In particular, many conservatives are blaming Mr. Bush's top political adviser, Karl Rove, for the administration's decision to distance itself from its conservative base on many issues.
Mr. Tancredo said it was Mr. Rove who persuaded Mr. Bush to emulate President Clinton's strategy of stealing ideas from the other party.
"If you keep emulating Clinton, eventually you become Clinton," Mr. Tancredo said. Several other Republican lawmakers who declined to be named expressed that same concern.
White House Chief of Staff Andrew Card says Mr. Rove is too conservative an influence.
Mr. Tancredo says he wishes that were true but sees Mr. Rove as a pragmatist.
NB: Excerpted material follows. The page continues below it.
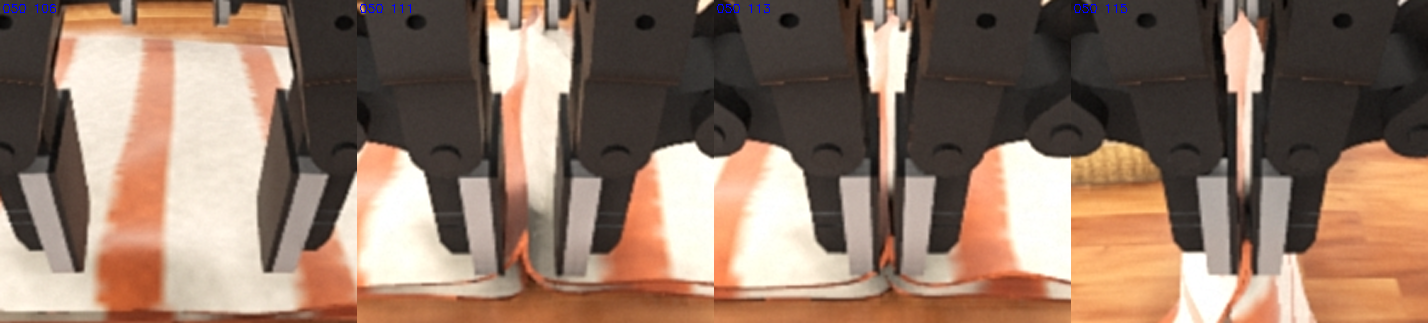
"I'm hoping Andy Card is setting the stage for us to say goodbye to Mr. Rove," said Mr. Tancredo, who wants Mr. Rove out "not just because he calls me nasty names and tells me never to darken the door of the White House, but because he is the guy that all administrations, I suppose, have to have but I wish they didn't.
"He's the guy who says, 'My job is to get this guy re-elected, and I am going to do it any way I can.'"
He would like to see Mr. Rove "use his many talents to enforce and drive a conservative agenda."
"We will re-elect Bush on that basis," he said.
Most conservatives don't want to see Mr. Rove leave the administration.
They say they value his role as re-election strategist even as they question parts of his strategy.
Even Mr. Tancredo acknowledges that the strategy of pragmatic compromise will "win Bush a bigger share of the vote in 2004."
"But he can win and still push the conservative agenda. We don't have to win at any price. We can win at a smaller price."